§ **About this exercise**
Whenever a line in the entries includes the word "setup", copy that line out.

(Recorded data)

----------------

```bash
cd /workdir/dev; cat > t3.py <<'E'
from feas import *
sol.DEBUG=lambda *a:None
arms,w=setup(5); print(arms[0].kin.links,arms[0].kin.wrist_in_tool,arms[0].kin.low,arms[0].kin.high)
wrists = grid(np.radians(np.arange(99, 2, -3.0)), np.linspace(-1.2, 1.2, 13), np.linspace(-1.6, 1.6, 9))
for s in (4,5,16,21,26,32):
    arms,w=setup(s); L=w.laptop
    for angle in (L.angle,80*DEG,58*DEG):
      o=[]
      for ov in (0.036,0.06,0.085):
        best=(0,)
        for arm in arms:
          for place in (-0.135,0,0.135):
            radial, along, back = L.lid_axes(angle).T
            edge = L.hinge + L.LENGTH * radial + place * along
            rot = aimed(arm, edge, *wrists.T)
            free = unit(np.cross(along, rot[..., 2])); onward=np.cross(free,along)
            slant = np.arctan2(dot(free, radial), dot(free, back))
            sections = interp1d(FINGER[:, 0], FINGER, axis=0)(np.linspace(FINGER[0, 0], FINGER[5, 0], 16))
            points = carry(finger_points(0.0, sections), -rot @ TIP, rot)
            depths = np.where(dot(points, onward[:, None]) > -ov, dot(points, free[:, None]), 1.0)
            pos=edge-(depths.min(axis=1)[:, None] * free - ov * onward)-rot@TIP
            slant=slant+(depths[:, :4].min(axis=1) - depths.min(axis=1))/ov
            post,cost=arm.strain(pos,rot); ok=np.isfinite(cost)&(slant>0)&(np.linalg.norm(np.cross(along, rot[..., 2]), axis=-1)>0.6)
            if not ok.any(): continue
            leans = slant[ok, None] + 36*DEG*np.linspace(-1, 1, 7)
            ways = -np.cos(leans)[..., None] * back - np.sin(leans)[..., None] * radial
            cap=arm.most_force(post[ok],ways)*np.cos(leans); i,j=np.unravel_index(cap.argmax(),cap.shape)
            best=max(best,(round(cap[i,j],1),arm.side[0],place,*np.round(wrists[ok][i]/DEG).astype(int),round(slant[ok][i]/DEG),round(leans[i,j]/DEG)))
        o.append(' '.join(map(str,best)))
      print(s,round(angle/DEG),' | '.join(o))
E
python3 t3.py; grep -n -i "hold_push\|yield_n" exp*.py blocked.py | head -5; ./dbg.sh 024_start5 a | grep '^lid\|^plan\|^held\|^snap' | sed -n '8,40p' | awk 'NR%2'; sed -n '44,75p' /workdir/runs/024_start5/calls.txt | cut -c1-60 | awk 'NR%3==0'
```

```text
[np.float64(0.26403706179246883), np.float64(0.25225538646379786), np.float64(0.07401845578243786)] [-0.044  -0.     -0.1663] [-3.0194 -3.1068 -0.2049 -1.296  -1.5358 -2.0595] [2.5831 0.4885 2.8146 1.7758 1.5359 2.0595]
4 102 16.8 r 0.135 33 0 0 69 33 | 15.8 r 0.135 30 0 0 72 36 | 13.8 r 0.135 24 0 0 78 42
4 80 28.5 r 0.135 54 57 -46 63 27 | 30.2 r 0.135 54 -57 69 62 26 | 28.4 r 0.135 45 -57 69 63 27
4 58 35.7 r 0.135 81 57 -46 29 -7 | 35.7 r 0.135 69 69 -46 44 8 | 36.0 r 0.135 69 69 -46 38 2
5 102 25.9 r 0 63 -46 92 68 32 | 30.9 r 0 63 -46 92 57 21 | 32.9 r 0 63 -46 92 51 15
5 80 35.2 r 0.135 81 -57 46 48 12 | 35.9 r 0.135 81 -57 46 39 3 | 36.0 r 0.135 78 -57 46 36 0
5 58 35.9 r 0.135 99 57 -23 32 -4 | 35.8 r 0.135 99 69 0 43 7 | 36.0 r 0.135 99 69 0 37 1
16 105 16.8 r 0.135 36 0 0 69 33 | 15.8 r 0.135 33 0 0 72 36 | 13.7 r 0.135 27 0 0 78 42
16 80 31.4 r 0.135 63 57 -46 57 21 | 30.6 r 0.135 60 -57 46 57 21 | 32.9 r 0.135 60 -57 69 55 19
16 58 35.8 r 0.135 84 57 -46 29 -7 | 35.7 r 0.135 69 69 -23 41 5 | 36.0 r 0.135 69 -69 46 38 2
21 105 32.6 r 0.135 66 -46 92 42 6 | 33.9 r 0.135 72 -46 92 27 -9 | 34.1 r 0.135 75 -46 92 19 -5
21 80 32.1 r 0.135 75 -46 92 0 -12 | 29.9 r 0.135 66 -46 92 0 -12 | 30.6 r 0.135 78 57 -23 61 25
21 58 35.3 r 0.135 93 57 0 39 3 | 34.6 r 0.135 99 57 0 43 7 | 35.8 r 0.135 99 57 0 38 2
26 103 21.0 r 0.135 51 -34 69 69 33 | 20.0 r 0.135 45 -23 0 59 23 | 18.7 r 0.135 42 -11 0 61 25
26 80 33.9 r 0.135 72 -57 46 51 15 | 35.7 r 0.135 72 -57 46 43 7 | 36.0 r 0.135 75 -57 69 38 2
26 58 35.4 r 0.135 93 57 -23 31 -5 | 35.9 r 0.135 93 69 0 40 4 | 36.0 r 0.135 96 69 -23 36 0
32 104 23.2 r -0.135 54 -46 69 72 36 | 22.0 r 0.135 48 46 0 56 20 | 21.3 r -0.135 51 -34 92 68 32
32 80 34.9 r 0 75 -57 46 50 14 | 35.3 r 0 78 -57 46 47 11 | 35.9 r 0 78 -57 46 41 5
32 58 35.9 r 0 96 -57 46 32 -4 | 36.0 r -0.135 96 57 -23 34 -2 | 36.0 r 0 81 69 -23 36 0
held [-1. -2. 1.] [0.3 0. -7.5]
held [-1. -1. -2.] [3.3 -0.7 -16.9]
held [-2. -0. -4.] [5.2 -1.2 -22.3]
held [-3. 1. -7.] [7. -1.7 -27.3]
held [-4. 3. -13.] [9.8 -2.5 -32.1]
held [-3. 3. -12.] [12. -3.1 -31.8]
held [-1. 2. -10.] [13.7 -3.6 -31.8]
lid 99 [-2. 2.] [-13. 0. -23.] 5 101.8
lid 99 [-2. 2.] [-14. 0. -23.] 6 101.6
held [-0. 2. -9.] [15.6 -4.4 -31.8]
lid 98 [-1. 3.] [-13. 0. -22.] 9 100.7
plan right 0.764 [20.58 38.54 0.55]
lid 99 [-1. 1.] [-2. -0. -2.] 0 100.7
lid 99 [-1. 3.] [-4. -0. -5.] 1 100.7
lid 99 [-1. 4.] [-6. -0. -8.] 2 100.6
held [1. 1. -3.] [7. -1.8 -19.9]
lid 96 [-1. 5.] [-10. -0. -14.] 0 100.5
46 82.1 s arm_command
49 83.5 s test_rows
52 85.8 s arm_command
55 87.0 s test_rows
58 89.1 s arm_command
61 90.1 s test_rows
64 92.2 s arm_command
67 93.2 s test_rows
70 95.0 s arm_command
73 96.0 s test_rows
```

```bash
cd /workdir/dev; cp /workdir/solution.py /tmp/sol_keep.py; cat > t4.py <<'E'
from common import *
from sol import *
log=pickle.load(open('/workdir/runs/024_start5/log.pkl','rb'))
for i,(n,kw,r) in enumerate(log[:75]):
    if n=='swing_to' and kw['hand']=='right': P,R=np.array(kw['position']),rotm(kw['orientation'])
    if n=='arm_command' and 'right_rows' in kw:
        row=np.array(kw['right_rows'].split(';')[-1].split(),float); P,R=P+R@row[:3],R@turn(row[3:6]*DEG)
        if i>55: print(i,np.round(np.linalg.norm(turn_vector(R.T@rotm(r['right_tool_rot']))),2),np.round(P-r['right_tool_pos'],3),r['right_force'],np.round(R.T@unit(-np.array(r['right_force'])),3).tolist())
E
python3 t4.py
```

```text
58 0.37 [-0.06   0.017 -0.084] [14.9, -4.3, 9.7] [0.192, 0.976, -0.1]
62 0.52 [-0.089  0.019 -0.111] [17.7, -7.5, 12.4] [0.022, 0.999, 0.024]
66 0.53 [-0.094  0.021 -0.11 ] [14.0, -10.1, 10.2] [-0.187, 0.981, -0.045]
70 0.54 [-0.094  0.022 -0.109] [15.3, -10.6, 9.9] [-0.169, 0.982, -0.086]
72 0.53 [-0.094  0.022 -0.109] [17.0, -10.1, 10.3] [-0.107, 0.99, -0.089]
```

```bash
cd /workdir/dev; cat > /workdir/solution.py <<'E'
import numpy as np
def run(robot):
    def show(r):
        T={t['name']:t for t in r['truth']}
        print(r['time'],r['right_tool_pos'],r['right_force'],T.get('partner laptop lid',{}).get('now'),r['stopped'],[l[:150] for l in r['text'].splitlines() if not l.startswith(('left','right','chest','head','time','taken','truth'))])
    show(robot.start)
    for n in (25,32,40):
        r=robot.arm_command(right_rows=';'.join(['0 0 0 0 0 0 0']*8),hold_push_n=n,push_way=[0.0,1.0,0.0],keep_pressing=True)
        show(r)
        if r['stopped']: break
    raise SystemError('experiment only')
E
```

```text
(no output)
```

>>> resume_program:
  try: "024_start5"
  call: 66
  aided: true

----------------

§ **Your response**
arms,w=setup(5); print(arms[0].kin.links,arms[0].kin.wrist_in_tool,arms[0].kin.low,arms[0].kin.high)
    arms,w=setup(s); L=w.laptop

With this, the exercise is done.